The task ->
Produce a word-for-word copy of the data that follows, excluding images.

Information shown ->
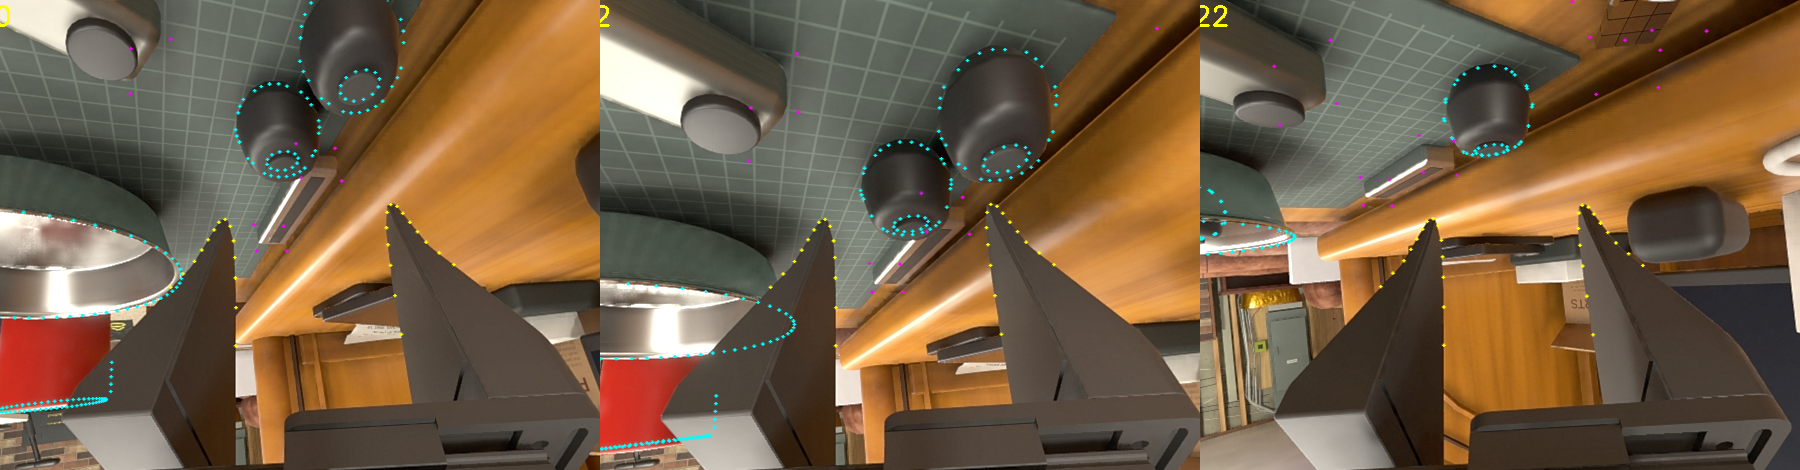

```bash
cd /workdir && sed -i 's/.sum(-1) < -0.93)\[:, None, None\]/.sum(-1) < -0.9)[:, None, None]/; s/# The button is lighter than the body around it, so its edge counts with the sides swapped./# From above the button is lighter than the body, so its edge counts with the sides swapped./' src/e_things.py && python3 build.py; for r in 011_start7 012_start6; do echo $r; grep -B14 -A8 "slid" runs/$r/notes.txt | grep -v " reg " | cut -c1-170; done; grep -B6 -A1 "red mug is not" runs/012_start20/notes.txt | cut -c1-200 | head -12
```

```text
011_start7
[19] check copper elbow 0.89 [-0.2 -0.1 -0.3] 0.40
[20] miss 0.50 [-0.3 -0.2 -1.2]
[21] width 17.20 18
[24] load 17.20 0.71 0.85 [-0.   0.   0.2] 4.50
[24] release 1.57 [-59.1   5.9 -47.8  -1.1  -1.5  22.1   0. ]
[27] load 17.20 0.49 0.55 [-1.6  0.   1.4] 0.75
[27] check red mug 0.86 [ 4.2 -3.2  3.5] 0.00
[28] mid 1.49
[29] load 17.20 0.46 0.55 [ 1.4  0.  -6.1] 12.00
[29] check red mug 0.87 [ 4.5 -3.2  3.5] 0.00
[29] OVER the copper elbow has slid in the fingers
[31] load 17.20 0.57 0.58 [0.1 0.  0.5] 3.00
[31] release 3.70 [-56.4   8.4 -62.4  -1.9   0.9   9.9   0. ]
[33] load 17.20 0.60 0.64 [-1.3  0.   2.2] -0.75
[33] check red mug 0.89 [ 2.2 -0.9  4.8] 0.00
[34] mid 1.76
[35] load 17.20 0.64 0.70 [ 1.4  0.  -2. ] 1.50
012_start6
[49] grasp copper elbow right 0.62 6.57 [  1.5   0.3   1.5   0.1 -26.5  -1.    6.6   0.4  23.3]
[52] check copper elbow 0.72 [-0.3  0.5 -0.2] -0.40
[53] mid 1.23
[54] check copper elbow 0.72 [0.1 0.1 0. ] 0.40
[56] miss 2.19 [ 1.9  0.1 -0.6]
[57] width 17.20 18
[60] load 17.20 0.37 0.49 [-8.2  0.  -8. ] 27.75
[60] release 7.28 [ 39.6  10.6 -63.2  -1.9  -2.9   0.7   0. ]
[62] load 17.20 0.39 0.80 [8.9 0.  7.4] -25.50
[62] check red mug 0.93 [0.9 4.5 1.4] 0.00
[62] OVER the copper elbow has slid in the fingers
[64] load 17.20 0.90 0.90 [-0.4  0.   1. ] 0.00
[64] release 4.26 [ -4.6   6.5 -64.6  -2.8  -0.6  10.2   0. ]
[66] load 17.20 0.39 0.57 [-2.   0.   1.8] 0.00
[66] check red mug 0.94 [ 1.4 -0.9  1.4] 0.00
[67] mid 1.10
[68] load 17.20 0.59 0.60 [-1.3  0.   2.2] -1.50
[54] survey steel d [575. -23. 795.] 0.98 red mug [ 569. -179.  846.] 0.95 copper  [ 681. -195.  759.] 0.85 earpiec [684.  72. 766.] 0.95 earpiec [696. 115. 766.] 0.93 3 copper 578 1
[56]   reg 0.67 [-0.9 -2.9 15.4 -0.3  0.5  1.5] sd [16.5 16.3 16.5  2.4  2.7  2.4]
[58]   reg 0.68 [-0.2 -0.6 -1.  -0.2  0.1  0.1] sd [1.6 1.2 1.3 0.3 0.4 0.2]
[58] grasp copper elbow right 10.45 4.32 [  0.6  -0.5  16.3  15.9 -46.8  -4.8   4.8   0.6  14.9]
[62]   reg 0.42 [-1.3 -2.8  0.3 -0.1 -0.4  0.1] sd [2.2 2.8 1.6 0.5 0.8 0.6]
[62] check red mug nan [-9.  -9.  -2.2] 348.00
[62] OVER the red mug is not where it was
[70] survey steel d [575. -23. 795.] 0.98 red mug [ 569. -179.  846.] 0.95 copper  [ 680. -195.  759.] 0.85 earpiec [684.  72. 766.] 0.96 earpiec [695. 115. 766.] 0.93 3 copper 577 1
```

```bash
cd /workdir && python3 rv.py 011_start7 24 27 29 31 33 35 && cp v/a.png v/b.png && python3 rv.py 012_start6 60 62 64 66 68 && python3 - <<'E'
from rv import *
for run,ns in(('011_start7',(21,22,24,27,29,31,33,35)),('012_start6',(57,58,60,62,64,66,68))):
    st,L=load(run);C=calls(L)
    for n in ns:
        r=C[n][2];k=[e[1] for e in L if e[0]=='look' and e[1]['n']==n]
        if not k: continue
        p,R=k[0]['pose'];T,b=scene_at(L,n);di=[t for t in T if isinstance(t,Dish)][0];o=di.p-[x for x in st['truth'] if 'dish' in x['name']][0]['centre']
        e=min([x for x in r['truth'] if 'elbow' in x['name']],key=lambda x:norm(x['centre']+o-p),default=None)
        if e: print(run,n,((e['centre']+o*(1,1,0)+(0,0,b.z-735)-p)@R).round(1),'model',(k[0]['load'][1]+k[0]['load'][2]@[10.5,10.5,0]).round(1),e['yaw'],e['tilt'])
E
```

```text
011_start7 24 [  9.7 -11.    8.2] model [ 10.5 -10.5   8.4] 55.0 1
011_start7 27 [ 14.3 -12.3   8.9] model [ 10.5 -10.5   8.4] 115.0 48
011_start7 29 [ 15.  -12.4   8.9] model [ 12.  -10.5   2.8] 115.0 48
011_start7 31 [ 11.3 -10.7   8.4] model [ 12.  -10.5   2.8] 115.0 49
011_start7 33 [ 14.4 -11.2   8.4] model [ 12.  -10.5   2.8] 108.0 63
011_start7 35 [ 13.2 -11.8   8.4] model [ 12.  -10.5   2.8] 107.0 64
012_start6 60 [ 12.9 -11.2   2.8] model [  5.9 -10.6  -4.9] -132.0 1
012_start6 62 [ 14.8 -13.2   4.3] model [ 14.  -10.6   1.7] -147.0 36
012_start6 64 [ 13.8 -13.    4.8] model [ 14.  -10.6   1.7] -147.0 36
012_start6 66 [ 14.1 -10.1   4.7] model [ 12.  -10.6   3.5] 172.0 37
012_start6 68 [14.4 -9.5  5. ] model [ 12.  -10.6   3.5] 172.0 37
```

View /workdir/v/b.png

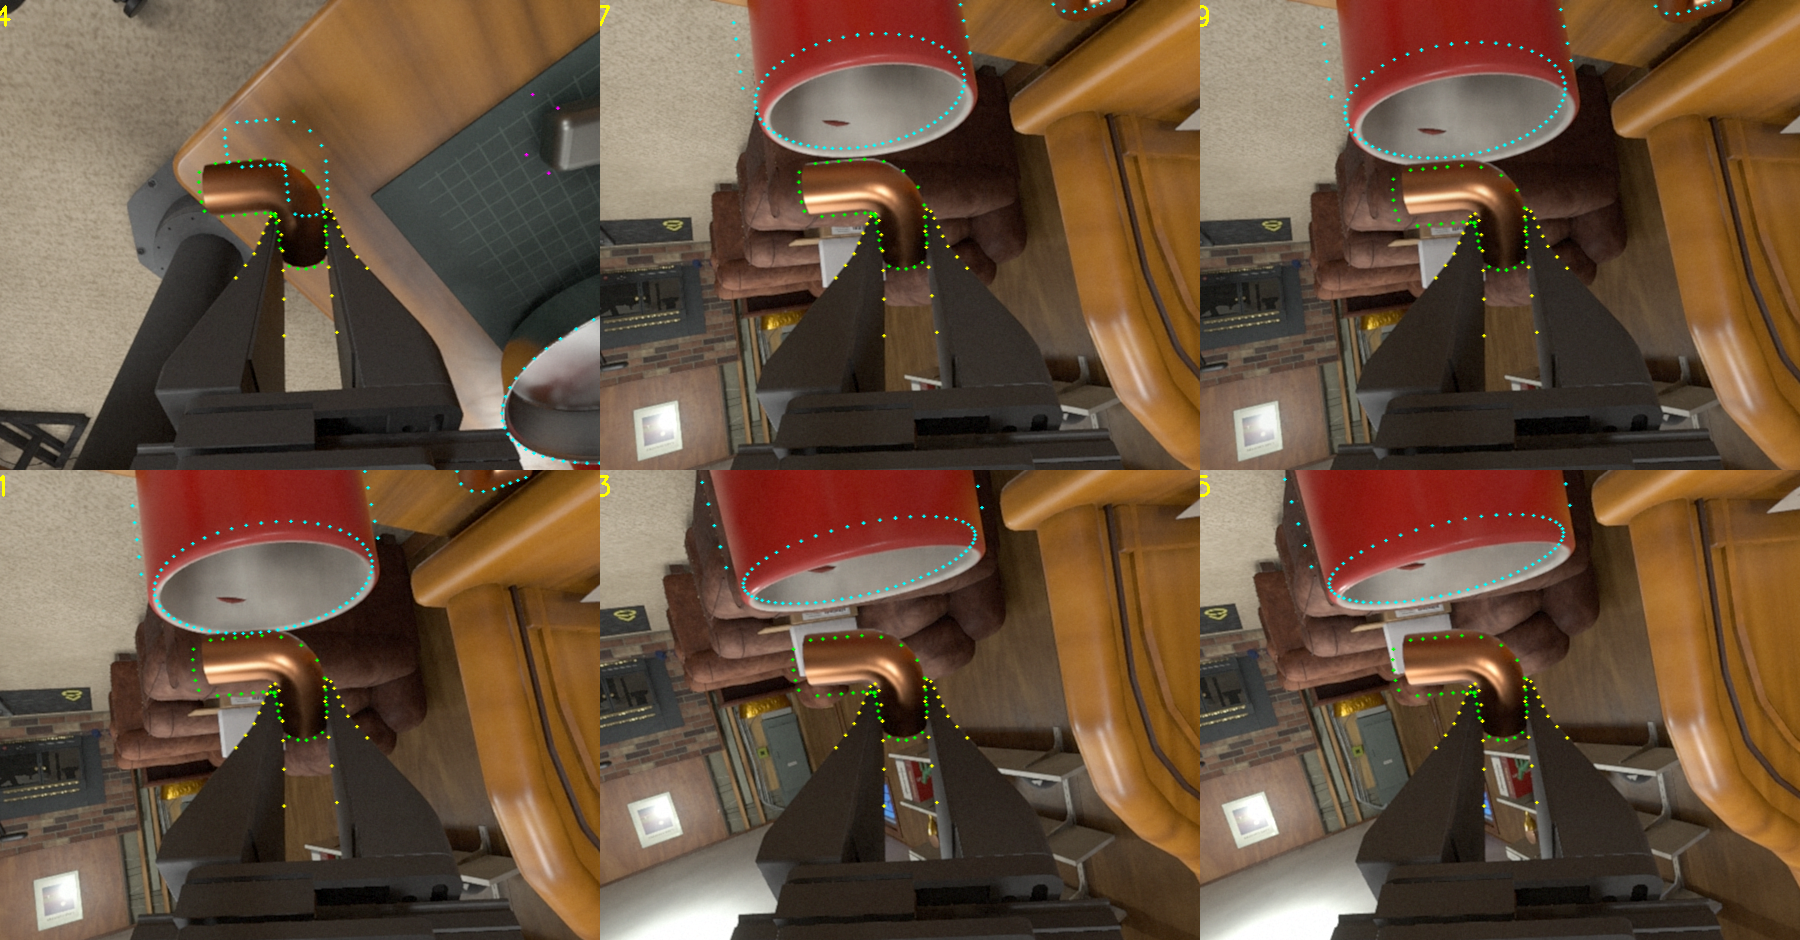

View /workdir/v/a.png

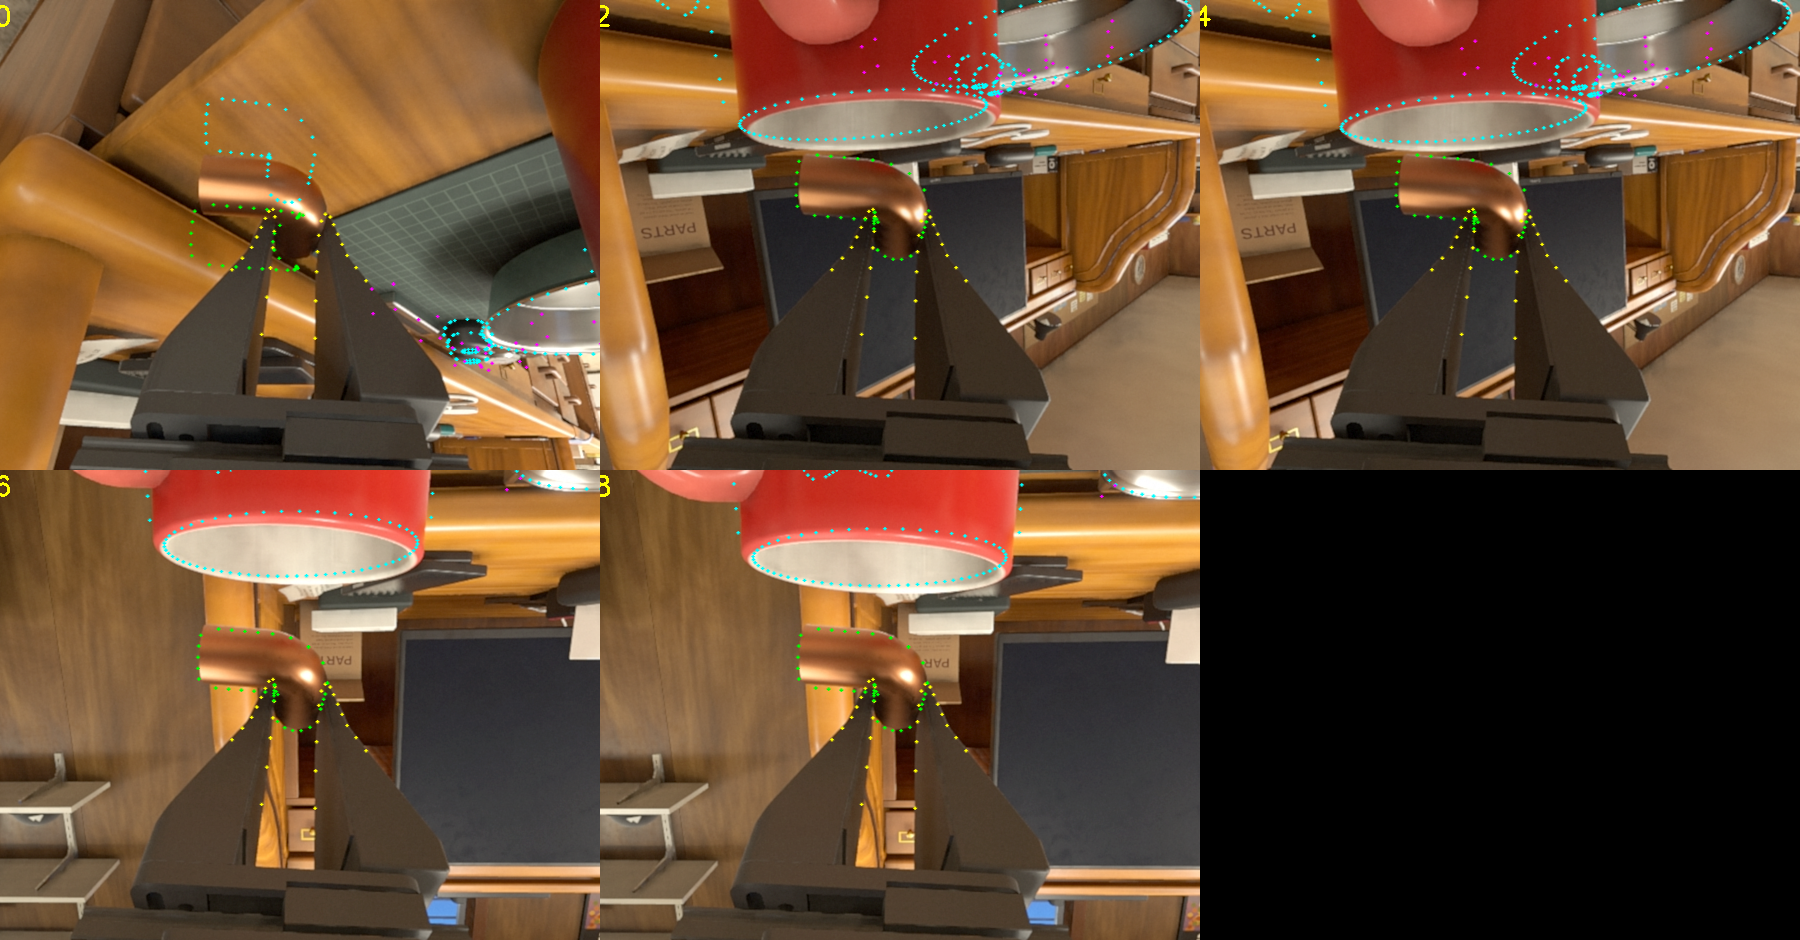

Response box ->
```bash
cd /workdir && sed -i 's/.sum(-1) < -0.93)\[:, None, None\]/.sum(-1) < -0.9)[:, None, None]/; s/# The button is lighter than the body around it, so its edge counts with the sides swapped./# From above the button is lighter than the body, so its edge counts with the sides swapped./' src/e_things.py && python3 build.py; for r in 011_start7 012_start6; do echo $r; grep -B14 -A8 "slid" runs/$r/notes.txt | grep -v " reg " | cut -c1-170; done; grep -B6 -A1 "red mug is not" runs/012_start20/notes.txt | cut -c1-200 | head -12
```

```text
011_start7
[19] check copper elbow 0.89 [-0.2 -0.1 -0.3] 0.40
[20] miss 0.50 [-0.3 -0.2 -1.2]
[21] width 17.20 18
[24] load 17.20 0.71 0.85 [-0.   0.   0.2] 4.50
[24] release 1.57 [-59.1   5.9 -47.8  -1.1  -1.5  22.1   0. ]
[27] load 17.20 0.49 0.55 [-1.6  0.   1.4] 0.75
[27] check red mug 0.86 [ 4.2 -3.2  3.5] 0.00
[28] mid 1.49
[29] load 17.20 0.46 0.55 [ 1.4  0.  -6.1] 12.00
[29] check red mug 0.87 [ 4.5 -3.2  3.5] 0.00
[29] OVER the copper elbow has slid in the fingers
[31] load 17.20 0.57 0.58 [0.1 0.  0.5] 3.00
[31] release 3.70 [-56.4   8.4 -62.4  -1.9   0.9   9.9   0. ]
[33] load 17.20 0.60 0.64 [-1.3  0.   2.2] -0.75
[33] check red mug 0.89 [ 2.2 -0.9  4.8] 0.00
[34] mid 1.76
[35] load 17.20 0.64 0.70 [ 1.4  0.  -2. ] 1.50
012_start6
[49] grasp copper elbow right 0.62 6.57 [  1.5   0.3   1.5   0.1 -26.5  -1.    6.6   0.4  23.3]
[52] check copper elbow 0.72 [-0.3  0.5 -0.2] -0.40
[53] mid 1.23
[54] check copper elbow 0.72 [0.1 0.1 0. ] 0.40
[56] miss 2.19 [ 1.9  0.1 -0.6]
[57] width 17.20 18
[60] load 17.20 0.37 0.49 [-8.2  0.  -8. ] 27.75
[60] release 7.28 [ 39.6  10.6 -63.2  -1.9  -2.9   0.7   0. ]
[62] load 17.20 0.39 0.80 [8.9 0.  7.4] -25.50
[62] check red mug 0.93 [0.9 4.5 1.4] 0.00
[62] OVER the copper elbow has slid in the fingers
[64] load 17.20 0.90 0.90 [-0.4  0.   1. ] 0.00
[64] release 4.26 [ -4.6   6.5 -64.6  -2.8  -0.6  10.2   0. ]
[66] load 17.20 0.39 0.57 [-2.   0.   1.8] 0.00
[66] check red mug 0.94 [ 1.4 -0.9  1.4] 0.00
[67] mid 1.10
[68] load 17.20 0.59 0.60 [-1.3  0.   2.2] -1.50
[54] survey steel d [575. -23. 795.] 0.98 red mug [ 569. -179.  846.] 0.95 copper  [ 681. -195.  759.] 0.85 earpiec [684.  72. 766.] 0.95 earpiec [696. 115. 766.] 0.93 3 copper 578 1
[56]   reg 0.67 [-0.9 -2.9 15.4 -0.3  0.5  1.5] sd [16.5 16.3 16.5  2.4  2.7  2.4]
[58]   reg 0.68 [-0.2 -0.6 -1.  -0.2  0.1  0.1] sd [1.6 1.2 1.3 0.3 0.4 0.2]
[58] grasp copper elbow right 10.45 4.32 [  0.6  -0.5  16.3  15.9 -46.8  -4.8   4.8   0.6  14.9]
[62]   reg 0.42 [-1.3 -2.8  0.3 -0.1 -0.4  0.1] sd [2.2 2.8 1.6 0.5 0.8 0.6]
[62] check red mug nan [-9.  -9.  -2.2] 348.00
[62] OVER the red mug is not where it was
[70] survey steel d [575. -23. 795.] 0.98 red mug [ 569. -179.  846.] 0.95 copper  [ 680. -195.  759.] 0.85 earpiec [684.  72. 766.] 0.96 earpiec [695. 115. 766.] 0.93 3 copper 577 1
```

```bash
cd /workdir && python3 rv.py 011_start7 24 27 29 31 33 35 && cp v/a.png v/b.png && python3 rv.py 012_start6 60 62 64 66 68 && python3 - <<'E'
from rv import *
for run,ns in(('011_start7',(21,22,24,27,29,31,33,35)),('012_start6',(57,58,60,62,64,66,68))):
    st,L=load(run);C=calls(L)
    for n in ns:
        r=C[n][2];k=[e[1] for e in L if e[0]=='look' and e[1]['n']==n]
        if not k: continue
        p,R=k[0]['pose'];T,b=scene_at(L,n);di=[t for t in T if isinstance(t,Dish)][0];o=di.p-[x for x in st['truth'] if 'dish' in x['name']][0]['centre']
        e=min([x for x in r['truth'] if 'elbow' in x['name']],key=lambda x:norm(x['centre']+o-p),default=None)
        if e: print(run,n,((e['centre']+o*(1,1,0)+(0,0,b.z-735)-p)@R).round(1),'model',(k[0]['load'][1]+k[0]['load'][2]@[10.5,10.5,0]).round(1),e['yaw'],e['tilt'])
E
```

```text
011_start7 24 [  9.7 -11.    8.2] model [ 10.5 -10.5   8.4] 55.0 1
011_start7 27 [ 14.3 -12.3   8.9] model [ 10.5 -10.5   8.4] 115.0 48
011_start7 29 [ 15.  -12.4   8.9] model [ 12.  -10.5   2.8] 115.0 48
011_start7 31 [ 11.3 -10.7   8.4] model [ 12.  -10.5   2.8] 115.0 49
011_start7 33 [ 14.4 -11.2   8.4] model [ 12.  -10.5   2.8] 108.0 63
011_start7 35 [ 13.2 -11.8   8.4] model [ 12.  -10.5   2.8] 107.0 64
012_start6 60 [ 12.9 -11.2   2.8] model [  5.9 -10.6  -4.9] -132.0 1
012_start6 62 [ 14.8 -13.2   4.3] model [ 14.  -10.6   1.7] -147.0 36
012_start6 64 [ 13.8 -13.    4.8] model [ 14.  -10.6   1.7] -147.0 36
012_start6 66 [ 14.1 -10.1   4.7] model [ 12.  -10.6   3.5] 172.0 37
012_start6 68 [14.4 -9.5  5. ] model [ 12.  -10.6   3.5] 172.0 37
```

View /workdir/v/b.png


View /workdir/v/a.png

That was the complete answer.